ガウディをめぐるスペインの旅
早いもので2016年も一ヶ月過ぎてしまいました。
気づいたら2月となってしまい今さら年末年始の旅行記など書いている場合でもないのですが、訪問先で目にした建築とデザインが素晴らしかったので、備忘録として書き留めておくことにしました。
旅の行き先はスペインのバルセロナです。
バルセロナといえばガウディ、ガウディといえばサグラダファミリア。
というわけで、一生に一度は実物を目にしたいと思っていたサグラダファミリアを求めてバルセロナへと行って参りました。
名古屋からはバルセロナへの直行便がないため、行きは成田とドイツのミュンヘンを経由しました。
なのでものすごく時間がかかっています。飛行機に乗っている時間だけで15時間くらいです。
成田までの機中ではきれいな富士山が見えました。
泊まったのはエシャンプラ地区、ショッピングストリートのグラシア通り沿いのホテルです。
シェアハウスのような作りで、キッチンやリビングは宿泊客の共有スペースとなっています。
朝食時はメイドさんがキッチンで熱々の卵料理を作ってくれました。
このホテルの斜め向かいにあるのがカサバトリョ、ガウディがデザインを手がけた邸宅です。
外観の特徴は骨のような質感のバルコニーと鱗のような屋根、ガラスがはめ込まれ美しく輝く壁面でしょうか。
バルコニーのデザインは、オペラ座の怪人の舞踏会のシーンに出てくる仮面のようにも見えます。
正面から見た屋根のレイアウトは左右対称ではなく、美しいバランスを保った非対称です。
ガウディデザインの特徴のひとつである有機的な曲線は自然から着想を得たそうです。
自然界に直線や左右対称は存在しないとのこと。言われてみるとそうですね。
中には採光のための吹き抜けがあり、よく見ると太陽に近い部分と地面に近い部分とでタイルに濃淡がついてグラデーションとなっています。

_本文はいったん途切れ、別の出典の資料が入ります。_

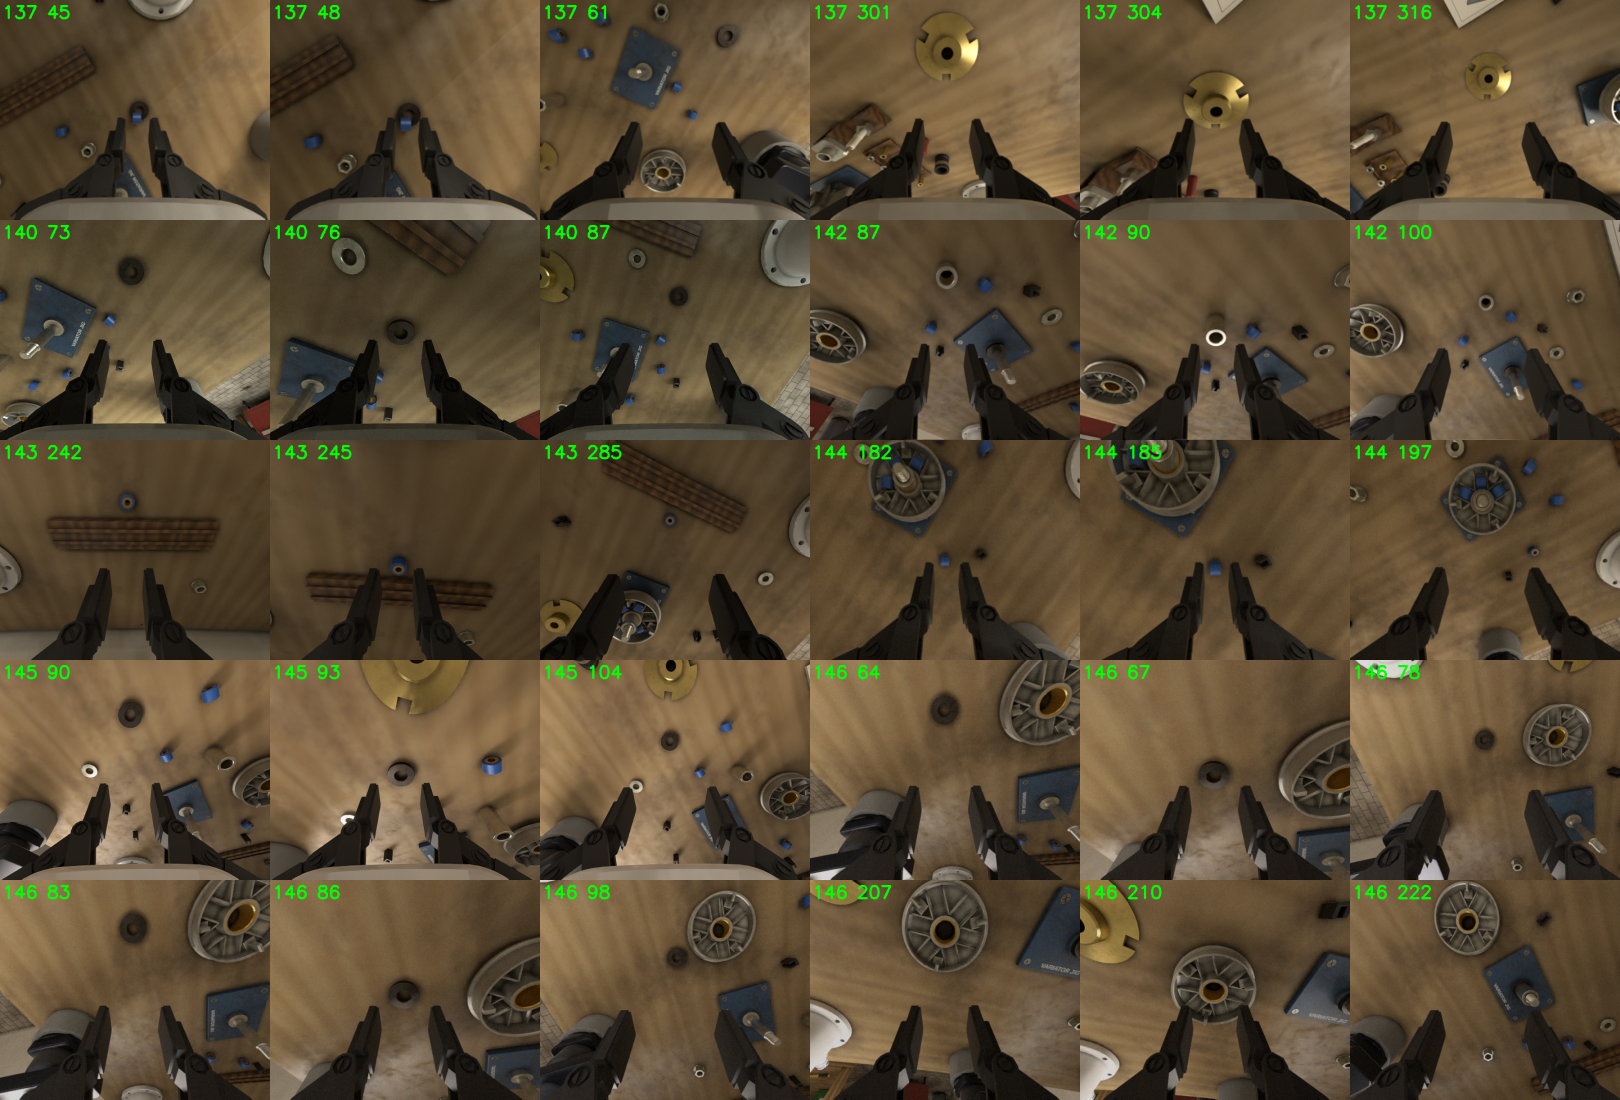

これはガウディが海底洞窟をイメージしてデザインしたと言われていますが、丸いステンドグラスは泡のように、大きくうねった天井は海原のようにも見えます。
そして極めつけは階段の踊り場に取り付けられている波形のガラス。
覗いてみると波間にゆらめく海底洞窟が透けて見えるようです。
カサバトリョは床のタイルも可愛かったです。もちろんガウディデザインです。
そういえばグラシア通りの歩道のタイルもガウディによるものですが、六画形がホタテ貝とヒトデとタコで構成されています。
カザバトリョから徒歩5分ほどの場所にあるのがカサミラ、集合住宅です。
外観は波打つ岩のようで石切場(ラペドレラ)の別名もあります。バルコニーは鉄の海藻がまとわりついているようにも見えます。
ここは屋上がとても楽しくて、煙突には帽子が必要というのがガウディの持論だったようで煙突もガウディらしくデザインされています。
すぐ近くには建設中のサグラダファミリアが見えました。
カサミラの最上階は天井がとても特徴的なんですが、建物内の暖かい空気が最上階に溜められ、暖気が取れるようになっているのです。
そのため建設当時は住人たちの洗濯物干場として、また交流の場として活用されたようです。
カサミラに最も近い地下鉄駅ディアゴナルから二駅の場所にあるのがサグラダファミリア。
ガウディ好きの方には非常に申し訳ないのですが、このサグラダファミリア写真で見る限りもしかしてちょっとグロテスク?とも思ってましたが、実際のサグラダファミリアはとても美しかったです。
外観の見所は東側の生誕のファサードと西側の受難のファサード。
宇宙を感じるような近未来的なデザインが、100年も前になされたものだということが本当に驚きです。
ガウディは逆さ吊り模型という実験装置を使用し、数字や方程式を使わず丈夫で安全な構造を割り出したそうですが、その模型さえ美しく見えます。
サクラダファミリアから北西に、バスで20分程移動した場所にあるのがグエル公園。
庭園式住宅地として設計されたのが計画が頓挫し公園になりました。
広場のベンチは人間工学に基づき設計されていて座り心地は最高です。
色鮮やかなタイルがとても印象的ですが、市内の陶器・ガラスメーカーから譲り受けた廃材を利用しコストを少しでも下げる工夫を行ったのだそう。
また、この広場には砂が敷き詰められているのですがその砂は広場の下に作られた市場の柱を伝って雨水をろ過する機能があるのです。
バルセロナはサクラダファミリアが完成する(と言われている)2026年以降にもう一度訪れてみたいものです。